# find_root of function involving maximal eigenvalue

I have defined a function returning the leading eigenvalue of a matrix L as follows (the first function is to handle what I think are numerical errors, where what should be a real eigenvalue is seen as x + 0.?e-80*I, for instance):

```
def is_essentially_real(x):
if x.imag() == 0:
return(True)
else:
return(False)
def get_leading_eigenvalue(L):
evals = L.eigenvalues()
moduli = [e.n() for e in evals if is_essentially_real(e)]
moduli = [e for e in moduli if e >= 0]
r = max(moduli)
return(r)
```

I want to solve equations involving this function using find_root. As a toy example, I have the following:

```
def mat(b):
M = matrix(RR, 2, 2, [1, b, 1, 2])
return(M)
def f(b):
M = mat(b)
r = get_leading_eigenvalue(M)
return(r)
b = var(b)
find_root(f(b) - 3, 1,3 ) #produces error
```

I know that f(2) = 3, so if I understand correctly, my last line of code should return the number 2. Instead, I get the following message:

TypeError: Cannot evaluate symbolic expression to a numeric value.

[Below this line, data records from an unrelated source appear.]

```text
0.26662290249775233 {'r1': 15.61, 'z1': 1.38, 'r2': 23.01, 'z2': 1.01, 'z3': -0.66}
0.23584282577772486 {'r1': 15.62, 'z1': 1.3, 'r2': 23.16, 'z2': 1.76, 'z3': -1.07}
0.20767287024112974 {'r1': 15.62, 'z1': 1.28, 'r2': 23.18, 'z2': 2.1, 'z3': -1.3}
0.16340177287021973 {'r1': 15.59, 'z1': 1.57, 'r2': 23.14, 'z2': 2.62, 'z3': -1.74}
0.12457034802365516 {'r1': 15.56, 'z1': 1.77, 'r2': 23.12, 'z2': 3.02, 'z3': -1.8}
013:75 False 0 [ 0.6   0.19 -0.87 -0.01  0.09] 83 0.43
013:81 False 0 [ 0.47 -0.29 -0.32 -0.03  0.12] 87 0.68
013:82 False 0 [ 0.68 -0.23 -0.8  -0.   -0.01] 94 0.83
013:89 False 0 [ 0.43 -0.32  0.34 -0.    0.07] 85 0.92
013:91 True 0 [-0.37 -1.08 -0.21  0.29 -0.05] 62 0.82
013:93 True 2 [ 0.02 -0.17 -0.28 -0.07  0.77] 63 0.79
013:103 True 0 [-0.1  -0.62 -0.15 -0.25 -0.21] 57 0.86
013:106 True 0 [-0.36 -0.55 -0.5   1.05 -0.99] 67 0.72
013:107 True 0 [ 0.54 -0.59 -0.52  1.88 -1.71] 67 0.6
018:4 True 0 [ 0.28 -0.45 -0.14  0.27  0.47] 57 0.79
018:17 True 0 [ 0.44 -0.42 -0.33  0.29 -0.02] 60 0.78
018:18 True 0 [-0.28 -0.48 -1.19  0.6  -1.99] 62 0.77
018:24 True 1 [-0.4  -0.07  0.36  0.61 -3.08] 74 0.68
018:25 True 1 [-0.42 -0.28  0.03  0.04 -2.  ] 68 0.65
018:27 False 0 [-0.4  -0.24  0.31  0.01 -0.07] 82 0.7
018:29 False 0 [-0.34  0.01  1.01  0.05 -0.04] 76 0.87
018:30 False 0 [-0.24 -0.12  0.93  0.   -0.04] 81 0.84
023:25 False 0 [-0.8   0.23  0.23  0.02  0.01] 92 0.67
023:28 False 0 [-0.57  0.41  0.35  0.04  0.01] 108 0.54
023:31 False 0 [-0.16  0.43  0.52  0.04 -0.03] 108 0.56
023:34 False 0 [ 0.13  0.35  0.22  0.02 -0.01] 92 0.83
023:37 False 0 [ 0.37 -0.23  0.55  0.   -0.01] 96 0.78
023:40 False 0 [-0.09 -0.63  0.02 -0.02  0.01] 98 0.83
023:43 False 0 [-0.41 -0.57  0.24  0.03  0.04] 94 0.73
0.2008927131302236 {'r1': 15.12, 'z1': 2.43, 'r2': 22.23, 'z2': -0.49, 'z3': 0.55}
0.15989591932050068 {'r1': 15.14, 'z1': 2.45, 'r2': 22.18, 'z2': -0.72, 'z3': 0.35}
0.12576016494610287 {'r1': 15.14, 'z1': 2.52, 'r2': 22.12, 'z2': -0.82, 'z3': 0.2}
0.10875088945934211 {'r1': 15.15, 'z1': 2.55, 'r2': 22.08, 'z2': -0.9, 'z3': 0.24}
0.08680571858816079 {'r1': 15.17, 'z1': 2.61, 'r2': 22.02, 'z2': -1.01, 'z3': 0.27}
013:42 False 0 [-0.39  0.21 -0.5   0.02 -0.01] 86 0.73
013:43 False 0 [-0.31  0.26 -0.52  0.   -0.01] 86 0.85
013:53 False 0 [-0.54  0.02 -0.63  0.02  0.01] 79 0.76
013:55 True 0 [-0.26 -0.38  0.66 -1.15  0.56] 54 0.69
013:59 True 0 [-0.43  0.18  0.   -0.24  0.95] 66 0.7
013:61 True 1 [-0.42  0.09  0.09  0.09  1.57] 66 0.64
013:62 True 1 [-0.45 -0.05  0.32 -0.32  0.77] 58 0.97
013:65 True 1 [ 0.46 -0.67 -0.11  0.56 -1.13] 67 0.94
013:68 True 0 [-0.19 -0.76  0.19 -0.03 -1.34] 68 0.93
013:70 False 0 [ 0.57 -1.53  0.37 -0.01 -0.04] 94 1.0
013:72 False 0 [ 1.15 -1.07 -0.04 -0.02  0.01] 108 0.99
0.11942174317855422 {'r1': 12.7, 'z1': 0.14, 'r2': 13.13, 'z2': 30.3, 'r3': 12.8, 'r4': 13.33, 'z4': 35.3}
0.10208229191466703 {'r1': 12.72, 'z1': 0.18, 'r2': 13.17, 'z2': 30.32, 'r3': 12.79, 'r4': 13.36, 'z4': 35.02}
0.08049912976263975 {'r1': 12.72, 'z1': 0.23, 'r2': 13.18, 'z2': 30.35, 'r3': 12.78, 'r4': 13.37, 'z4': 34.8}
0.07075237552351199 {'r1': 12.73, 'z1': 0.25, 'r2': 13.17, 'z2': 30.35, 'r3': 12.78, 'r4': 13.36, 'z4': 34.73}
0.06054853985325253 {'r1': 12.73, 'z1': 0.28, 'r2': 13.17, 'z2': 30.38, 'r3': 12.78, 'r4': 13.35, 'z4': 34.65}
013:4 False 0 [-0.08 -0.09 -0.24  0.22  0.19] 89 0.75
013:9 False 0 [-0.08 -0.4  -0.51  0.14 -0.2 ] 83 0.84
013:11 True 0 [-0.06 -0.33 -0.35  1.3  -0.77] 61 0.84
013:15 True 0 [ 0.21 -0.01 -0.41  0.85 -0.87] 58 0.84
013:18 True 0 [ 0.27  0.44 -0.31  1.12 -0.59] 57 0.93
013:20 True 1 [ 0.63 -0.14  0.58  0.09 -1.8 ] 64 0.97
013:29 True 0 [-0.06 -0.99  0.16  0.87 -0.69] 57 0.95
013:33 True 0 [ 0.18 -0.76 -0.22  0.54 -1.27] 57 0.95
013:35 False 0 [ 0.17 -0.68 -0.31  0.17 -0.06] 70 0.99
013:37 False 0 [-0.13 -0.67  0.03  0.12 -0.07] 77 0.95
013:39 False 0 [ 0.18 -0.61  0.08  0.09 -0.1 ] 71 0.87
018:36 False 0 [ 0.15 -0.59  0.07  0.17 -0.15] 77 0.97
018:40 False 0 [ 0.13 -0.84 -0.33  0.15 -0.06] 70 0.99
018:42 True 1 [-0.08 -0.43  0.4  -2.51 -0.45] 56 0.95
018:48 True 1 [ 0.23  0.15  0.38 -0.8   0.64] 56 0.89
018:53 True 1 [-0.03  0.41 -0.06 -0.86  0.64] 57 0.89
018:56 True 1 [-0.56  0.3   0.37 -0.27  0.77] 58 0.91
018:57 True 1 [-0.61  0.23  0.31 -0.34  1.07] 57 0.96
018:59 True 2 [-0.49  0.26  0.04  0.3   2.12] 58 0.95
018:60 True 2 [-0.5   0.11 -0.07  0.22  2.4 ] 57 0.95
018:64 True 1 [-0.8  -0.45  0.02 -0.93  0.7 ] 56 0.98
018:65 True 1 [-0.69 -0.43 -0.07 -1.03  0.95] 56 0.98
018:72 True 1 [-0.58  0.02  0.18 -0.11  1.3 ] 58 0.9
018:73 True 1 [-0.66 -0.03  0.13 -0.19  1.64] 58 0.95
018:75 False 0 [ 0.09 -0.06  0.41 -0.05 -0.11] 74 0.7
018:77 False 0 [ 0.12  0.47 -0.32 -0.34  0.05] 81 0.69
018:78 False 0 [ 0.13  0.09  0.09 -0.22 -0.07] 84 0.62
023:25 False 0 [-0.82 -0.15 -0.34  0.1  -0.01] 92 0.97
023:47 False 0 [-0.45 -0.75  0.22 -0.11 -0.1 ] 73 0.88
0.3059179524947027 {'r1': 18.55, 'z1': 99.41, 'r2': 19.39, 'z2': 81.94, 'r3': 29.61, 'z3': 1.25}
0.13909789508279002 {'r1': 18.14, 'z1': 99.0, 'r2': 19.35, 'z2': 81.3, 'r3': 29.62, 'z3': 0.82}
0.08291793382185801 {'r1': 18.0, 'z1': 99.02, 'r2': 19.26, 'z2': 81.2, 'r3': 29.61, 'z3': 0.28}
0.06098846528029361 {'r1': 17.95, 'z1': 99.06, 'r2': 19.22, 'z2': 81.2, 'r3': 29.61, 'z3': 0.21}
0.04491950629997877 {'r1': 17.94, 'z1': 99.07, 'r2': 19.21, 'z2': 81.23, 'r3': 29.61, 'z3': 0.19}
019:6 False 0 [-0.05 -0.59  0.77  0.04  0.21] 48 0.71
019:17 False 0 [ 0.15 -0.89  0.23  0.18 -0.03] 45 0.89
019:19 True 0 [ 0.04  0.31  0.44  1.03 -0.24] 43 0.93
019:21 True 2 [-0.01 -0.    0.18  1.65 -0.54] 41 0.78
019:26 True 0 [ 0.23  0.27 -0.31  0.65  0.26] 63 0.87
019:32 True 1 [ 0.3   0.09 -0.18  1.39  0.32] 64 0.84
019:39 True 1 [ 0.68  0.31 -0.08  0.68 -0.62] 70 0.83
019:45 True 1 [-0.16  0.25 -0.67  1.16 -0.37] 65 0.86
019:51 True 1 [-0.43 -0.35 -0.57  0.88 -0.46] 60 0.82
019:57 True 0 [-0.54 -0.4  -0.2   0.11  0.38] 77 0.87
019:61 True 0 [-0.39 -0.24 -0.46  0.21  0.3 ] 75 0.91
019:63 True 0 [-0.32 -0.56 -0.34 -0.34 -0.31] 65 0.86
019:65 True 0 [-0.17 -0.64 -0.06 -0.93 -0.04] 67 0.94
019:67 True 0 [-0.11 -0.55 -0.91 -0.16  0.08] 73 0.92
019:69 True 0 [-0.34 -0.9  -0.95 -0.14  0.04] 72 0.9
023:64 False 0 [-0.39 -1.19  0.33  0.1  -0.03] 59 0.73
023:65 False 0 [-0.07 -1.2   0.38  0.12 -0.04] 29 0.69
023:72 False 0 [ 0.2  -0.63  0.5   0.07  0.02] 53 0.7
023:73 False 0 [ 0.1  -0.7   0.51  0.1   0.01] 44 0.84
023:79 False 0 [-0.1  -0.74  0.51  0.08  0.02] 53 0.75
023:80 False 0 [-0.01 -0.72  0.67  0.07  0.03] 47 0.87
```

My best guess is that the method matrix.eigenvalues() does not play well with the method find_roots(), but I am not sure how to get around this. I have tried changing the matrix field to both of QQ and SR, to no avail. Any feedback is appreciated. Also, this is my first question on the site, so if I've committed any sins, please let me know.